Efficient human-like antibody repertoire and hybridoma production in trans-chromosomic mice carrying megabase-sized human immunoglobulin loci

Hiroyuki Satofuka, Satoshi Abe, Takashi Moriwaki, Akane Okada, Kanako Kazuki, Hiroshi Tanaka, Kyotaro Yamazaki, Genki Hichiwa, Kayoko Morimoto, Haruka Takayama, Yuji Nakayama, Shinya Hatano, Yutaro Yada, Yasufumi Murakami, Yoshihiro Baba, Mitsuo Oshimura, Kazuma Tomizuka, Yasuhiro Kazuki

Research output: Contribution to journalArticlepeer-review

Abstract

Trans-chromosomic (Tc) mice carrying mini-chromosomes with megabase-sized human immunoglobulin (Ig) loci have contributed to the development of fully human therapeutic monoclonal antibodies, but mitotic instability of human mini-chromosomes in mice may limit the efficiency of hybridoma production. Here, we establish human antibody-producing Tc mice (TC-mAb mice) that stably maintain a mouse-derived, engineered chromosome containing the entire human Ig heavy and kappa chain loci in a mouse Ig-knockout background. Comprehensive, high-throughput DNA sequencing shows that the human Ig repertoire, including variable gene usage, is well recapitulated in TC-mAb mice.

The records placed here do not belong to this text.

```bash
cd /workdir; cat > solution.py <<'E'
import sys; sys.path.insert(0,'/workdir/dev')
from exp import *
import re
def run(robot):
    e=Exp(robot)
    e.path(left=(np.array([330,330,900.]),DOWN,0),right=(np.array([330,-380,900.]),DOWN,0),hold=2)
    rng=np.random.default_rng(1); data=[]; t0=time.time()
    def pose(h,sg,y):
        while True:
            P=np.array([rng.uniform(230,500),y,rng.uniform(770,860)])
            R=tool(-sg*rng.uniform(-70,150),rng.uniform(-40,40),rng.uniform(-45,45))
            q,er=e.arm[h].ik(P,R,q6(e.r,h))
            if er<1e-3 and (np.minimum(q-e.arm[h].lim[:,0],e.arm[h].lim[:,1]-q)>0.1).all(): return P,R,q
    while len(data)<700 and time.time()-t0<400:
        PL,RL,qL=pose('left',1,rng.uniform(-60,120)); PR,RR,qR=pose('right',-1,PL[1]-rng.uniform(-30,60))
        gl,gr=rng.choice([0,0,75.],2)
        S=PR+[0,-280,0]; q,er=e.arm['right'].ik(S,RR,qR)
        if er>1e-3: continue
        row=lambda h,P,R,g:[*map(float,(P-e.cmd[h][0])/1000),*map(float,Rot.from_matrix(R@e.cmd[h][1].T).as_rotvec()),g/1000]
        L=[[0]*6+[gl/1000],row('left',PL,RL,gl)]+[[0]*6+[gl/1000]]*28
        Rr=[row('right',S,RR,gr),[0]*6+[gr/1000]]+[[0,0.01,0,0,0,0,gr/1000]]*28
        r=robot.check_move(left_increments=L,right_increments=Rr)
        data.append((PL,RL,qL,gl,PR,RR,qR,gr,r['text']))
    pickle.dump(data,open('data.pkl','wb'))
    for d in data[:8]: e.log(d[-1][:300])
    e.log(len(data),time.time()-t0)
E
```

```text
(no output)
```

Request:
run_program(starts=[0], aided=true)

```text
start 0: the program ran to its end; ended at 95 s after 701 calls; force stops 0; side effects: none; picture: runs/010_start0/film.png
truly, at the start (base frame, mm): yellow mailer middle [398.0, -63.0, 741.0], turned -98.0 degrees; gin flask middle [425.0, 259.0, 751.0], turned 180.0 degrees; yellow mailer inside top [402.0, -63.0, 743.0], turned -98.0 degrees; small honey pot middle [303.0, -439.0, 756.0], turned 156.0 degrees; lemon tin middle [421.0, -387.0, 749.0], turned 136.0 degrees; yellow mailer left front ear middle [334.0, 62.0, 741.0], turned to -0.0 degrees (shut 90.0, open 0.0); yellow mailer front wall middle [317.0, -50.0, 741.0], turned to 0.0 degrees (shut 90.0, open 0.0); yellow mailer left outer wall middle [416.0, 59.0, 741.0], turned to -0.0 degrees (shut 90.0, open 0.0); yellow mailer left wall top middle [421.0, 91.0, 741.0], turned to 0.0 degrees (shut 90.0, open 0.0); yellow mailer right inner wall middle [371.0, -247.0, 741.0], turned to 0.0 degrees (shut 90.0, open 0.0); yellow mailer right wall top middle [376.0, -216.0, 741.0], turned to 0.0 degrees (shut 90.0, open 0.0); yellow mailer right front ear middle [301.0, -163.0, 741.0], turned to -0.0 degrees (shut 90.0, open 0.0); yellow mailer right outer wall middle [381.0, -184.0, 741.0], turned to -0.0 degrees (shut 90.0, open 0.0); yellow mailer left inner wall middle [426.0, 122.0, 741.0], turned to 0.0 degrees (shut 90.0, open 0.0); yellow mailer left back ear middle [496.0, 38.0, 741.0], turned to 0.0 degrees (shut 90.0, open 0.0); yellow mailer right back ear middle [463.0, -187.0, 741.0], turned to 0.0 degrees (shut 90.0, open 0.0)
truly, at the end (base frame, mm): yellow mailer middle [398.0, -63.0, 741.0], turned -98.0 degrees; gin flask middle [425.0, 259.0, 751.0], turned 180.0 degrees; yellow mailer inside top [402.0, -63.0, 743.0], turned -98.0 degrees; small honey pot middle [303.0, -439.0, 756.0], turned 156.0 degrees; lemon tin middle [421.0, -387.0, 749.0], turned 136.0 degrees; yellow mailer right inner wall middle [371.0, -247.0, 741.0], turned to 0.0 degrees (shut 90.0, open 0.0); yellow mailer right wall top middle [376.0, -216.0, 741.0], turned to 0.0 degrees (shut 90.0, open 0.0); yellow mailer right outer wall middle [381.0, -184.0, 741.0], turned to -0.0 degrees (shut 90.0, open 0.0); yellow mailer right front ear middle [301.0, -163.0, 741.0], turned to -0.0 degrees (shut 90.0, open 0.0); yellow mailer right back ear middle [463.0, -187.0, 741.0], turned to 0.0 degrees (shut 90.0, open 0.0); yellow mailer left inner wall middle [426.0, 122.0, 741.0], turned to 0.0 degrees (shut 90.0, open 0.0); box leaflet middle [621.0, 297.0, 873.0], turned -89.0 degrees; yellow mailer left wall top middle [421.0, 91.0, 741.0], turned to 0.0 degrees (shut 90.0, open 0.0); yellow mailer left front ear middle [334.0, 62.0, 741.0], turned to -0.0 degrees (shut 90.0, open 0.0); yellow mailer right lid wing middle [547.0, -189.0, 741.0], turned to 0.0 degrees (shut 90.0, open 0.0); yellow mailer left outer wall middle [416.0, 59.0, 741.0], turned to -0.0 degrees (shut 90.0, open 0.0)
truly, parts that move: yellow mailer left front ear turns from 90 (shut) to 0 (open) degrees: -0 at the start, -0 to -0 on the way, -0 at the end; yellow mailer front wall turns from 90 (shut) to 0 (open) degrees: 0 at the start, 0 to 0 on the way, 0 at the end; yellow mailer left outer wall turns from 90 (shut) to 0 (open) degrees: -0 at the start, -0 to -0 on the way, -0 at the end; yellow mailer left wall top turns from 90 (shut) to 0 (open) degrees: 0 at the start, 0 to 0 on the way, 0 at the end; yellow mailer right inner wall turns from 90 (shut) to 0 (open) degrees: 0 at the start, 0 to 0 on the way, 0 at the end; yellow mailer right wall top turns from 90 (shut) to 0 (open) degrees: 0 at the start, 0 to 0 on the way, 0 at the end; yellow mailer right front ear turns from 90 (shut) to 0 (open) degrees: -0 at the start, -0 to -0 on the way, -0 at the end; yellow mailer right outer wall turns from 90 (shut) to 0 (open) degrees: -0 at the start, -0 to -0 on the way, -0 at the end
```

Despite slightly altered B cell development and a delayed immune response, TC-mAb mice have more subsets of antigen-specific plasmablast and plasma cells than wild-type mice, leading to efficient hybridoma production. Our results thus suggest that TC-mAb mice offer a valuable platform for obtaining fully human therapeutic antibodies, and a useful model for elucidating the regulation of human Ig repertoire formation.

Original languageEnglish
Article number1841
JournalNature communications
Volume13
Issue number1
DOIs
Publication statusPublished - Dec 2022

All Science Journal Classification (ASJC) codes

  • Chemistry(all)
  • Biochemistry, Genetics and Molecular Biology(all)
  • General
  • Physics and Astronomy(all)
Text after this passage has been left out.